Peripheral memories are more likely than central memories when faced with an event with great emotional impact. But, especially, emotions bathe and drench memories with subjectivity. Emotions cause what has hurt us to seem much more negative, perverse, ugly, obscene or macabre than it is objectively; and in return that associated with a positive feeling for us seems more beautiful and ideal. For example, curiously, nobody hates the first song he heard with his partner, even if it was played on the radio or in a disco, because it has been associated with the feeling of love. But we must not lose sight of the fact that for better or for worse, objectivity in a trial is of prime necessity.

A shocking damage, such as a rape or a terrorist attack, can create in a victim the condition of posttraumatic stress, provoke intrusive memories in the victim and also blocks that incapacitate him to recover the memory of it. And pressure from a prosecutor or a police officer can create memories or testimonies that are not true. Imagine that a paternalistic police officer tells you something like "I know it's hard, but you can do it, if you don't confirm it to us that man will go home free and satisfied." An insidious police officer or prosecutor, pushing too hard for answers, will bring up a false memory. Only when the victim is able to emotionally distance himself from the event and downplay it, will she (perhaps) be able to regain the memory.

To trust the memories ...

One technique to avoid post-traumatic stress and blockage is to elaborate or tell someone the facts as soon as they happen. Externalizing the memory in a narrative way helps to make sense of it.

When it comes to witnesses, there are always memories more credible than others. It never hurts a forensic expert to assess the value of the memory before allowing to testify in a trial. The optimal level to which we remember is given when our physiological activation is medium; not so high that we are in a state of anxiety and stress as can occur in an exam; not so low that we are in a state of relaxation that borders on sleep. In such a case, a crime causes a high physiological activation, an emotional stress that is associated with event and that therefore arises every time we try to remember, decreasing the quality of the I remember.

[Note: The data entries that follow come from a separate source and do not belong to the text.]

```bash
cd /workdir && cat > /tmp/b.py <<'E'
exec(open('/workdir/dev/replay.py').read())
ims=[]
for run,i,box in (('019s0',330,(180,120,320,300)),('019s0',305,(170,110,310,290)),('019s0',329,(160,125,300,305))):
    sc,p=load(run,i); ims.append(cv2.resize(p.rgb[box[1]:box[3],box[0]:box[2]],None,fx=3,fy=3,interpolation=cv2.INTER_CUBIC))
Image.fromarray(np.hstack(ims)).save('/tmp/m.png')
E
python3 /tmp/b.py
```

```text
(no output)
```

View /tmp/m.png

Therefore, the memory of a witness will always be more useful than that of the victim as it is subject to less emotional activation. It should be noted, as a curiosity, that the most credible memory of a victim is the one that focuses on the object of the violence, that is, on the weapon.

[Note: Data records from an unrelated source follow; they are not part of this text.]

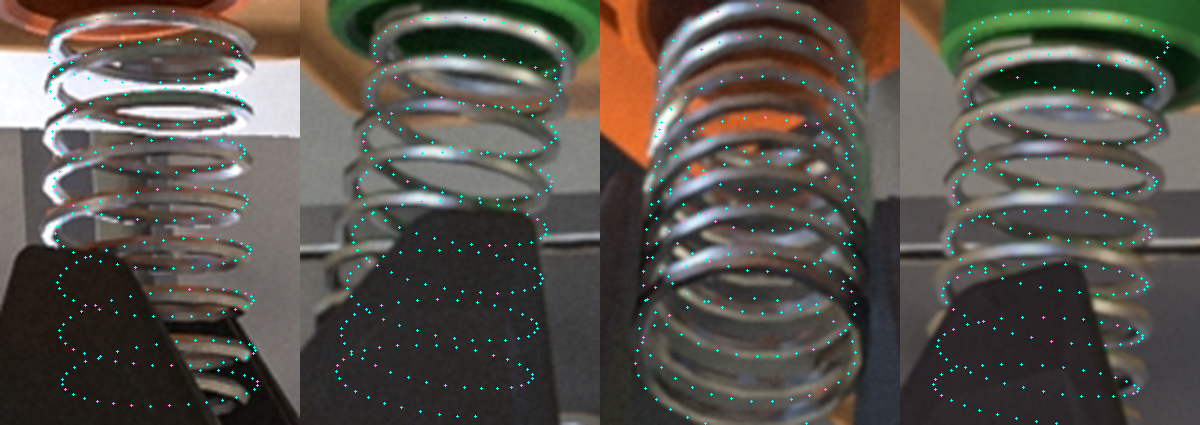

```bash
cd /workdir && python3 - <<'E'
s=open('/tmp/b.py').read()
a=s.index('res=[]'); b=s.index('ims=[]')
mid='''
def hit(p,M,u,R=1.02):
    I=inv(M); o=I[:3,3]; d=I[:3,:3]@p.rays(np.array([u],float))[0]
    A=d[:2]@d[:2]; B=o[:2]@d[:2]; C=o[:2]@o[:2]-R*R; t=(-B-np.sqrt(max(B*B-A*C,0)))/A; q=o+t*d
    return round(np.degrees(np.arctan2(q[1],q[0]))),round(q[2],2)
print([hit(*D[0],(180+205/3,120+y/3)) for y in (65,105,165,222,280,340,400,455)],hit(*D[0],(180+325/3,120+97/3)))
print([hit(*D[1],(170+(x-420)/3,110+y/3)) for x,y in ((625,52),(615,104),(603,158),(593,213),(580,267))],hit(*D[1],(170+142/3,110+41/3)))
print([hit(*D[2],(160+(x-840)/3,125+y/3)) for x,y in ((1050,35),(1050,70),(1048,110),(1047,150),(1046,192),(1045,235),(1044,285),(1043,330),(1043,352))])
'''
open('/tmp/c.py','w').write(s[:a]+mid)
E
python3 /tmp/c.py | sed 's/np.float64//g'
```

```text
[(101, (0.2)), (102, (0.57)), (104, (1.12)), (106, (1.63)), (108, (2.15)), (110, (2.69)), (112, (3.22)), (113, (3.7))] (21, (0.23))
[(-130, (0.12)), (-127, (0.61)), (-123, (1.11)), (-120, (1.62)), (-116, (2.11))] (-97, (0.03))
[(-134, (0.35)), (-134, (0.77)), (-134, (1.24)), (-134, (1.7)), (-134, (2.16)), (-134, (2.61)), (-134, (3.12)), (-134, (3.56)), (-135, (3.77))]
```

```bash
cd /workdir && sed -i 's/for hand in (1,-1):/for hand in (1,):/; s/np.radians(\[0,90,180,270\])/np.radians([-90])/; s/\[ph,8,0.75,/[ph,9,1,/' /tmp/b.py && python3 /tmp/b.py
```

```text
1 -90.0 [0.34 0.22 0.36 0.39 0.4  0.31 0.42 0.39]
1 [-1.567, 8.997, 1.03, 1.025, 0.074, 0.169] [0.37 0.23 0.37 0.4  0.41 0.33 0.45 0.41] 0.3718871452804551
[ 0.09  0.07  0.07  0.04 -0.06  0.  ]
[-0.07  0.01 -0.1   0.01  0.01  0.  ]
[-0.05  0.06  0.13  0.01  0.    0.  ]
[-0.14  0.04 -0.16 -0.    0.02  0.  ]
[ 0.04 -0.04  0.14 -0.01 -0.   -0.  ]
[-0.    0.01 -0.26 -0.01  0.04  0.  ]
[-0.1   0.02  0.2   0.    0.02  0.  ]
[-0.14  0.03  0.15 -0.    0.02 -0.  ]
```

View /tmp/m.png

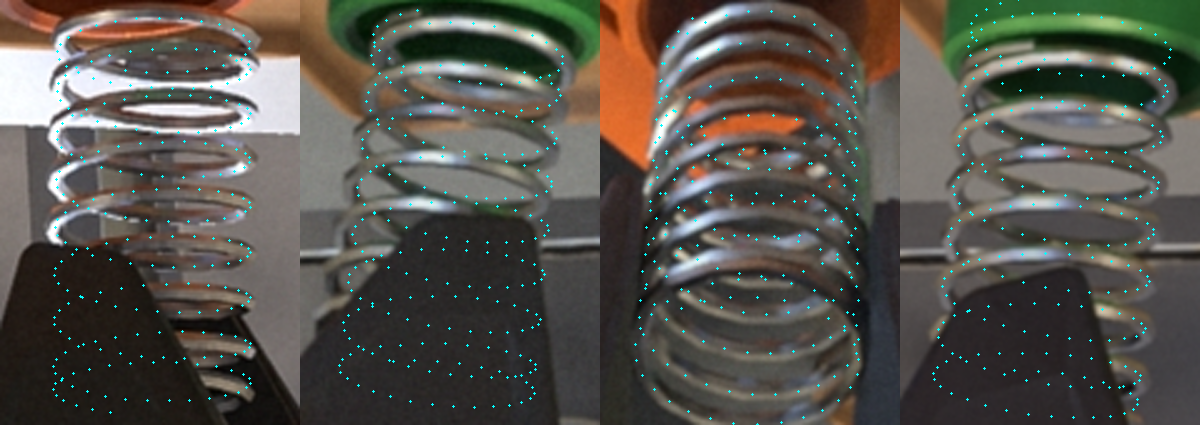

Bias in judicial processes

On the other hand, we must bear in mind that, sometimes, recognition wheels and interrogations can be unintentionally biased. It is due to that bias towards injustice, or due to ignorance of the effect of asking a question in a certain way or ordering a set of photographs in a specific way. We cannot forget that policemen are human beings and they feel an aversion towards crime as great as that of the victim, so their objective is to put the culprit behind bars as soon as possible; They biasedly think that if the victim or witness says that one of the suspects looks like the culprit, it must be him and they cannot release him.

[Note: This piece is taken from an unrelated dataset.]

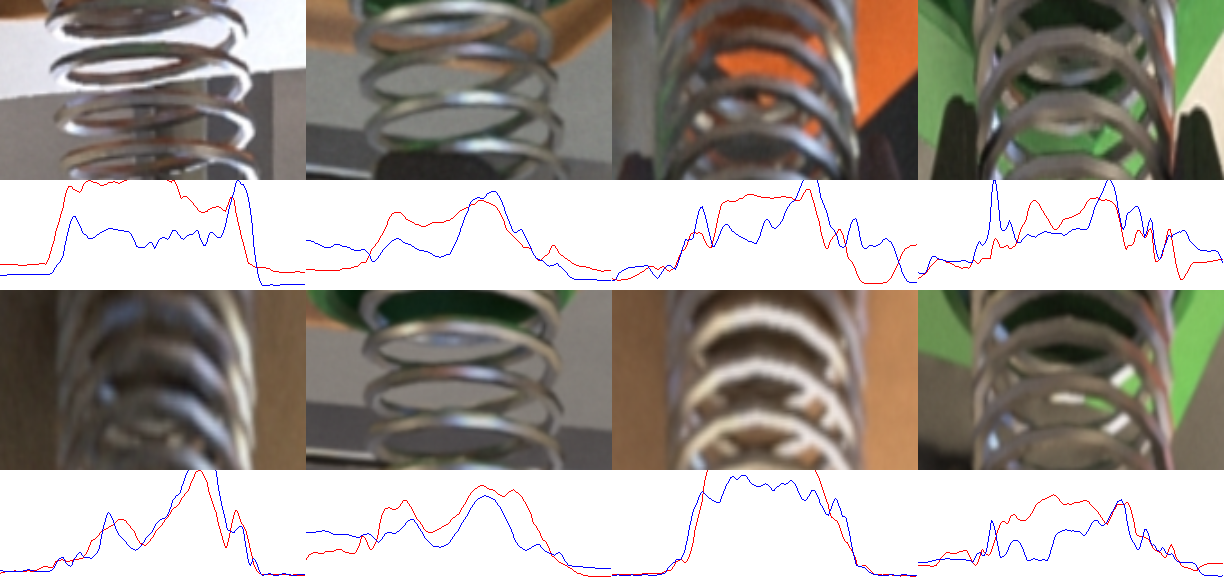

There is also this bias in the population that dictates that “if someone is a suspect, they will have done something”, so that there is a general tendency to believe that suspects and accused are blindly guilty. For this reason, when faced with a series of photographs, witnesses often tend to think that if they are presented with these subjects it is because one of them must be the culprit, when sometimes These are random individuals and one or two people who slightly coincide in certain characteristics with those that have been described to them (which in fact do not even have to be truthful). This mix of biases from the police, the prosecutor, the judge, the jury, the witnesses, and the public can result in a combination such that an innocent person is found guilty, a reality that happens occasionally.

Of course I do not mean that any testimony should not be valued, but it must always be done by evaluating its veracity and reliability. It must be borne in mind that the human mind is frequently wrong and that we must emotionally distance ourselves from suspects before trying them to do so objectively, attending not only to reliable witnesses, but also to evidence rigorous.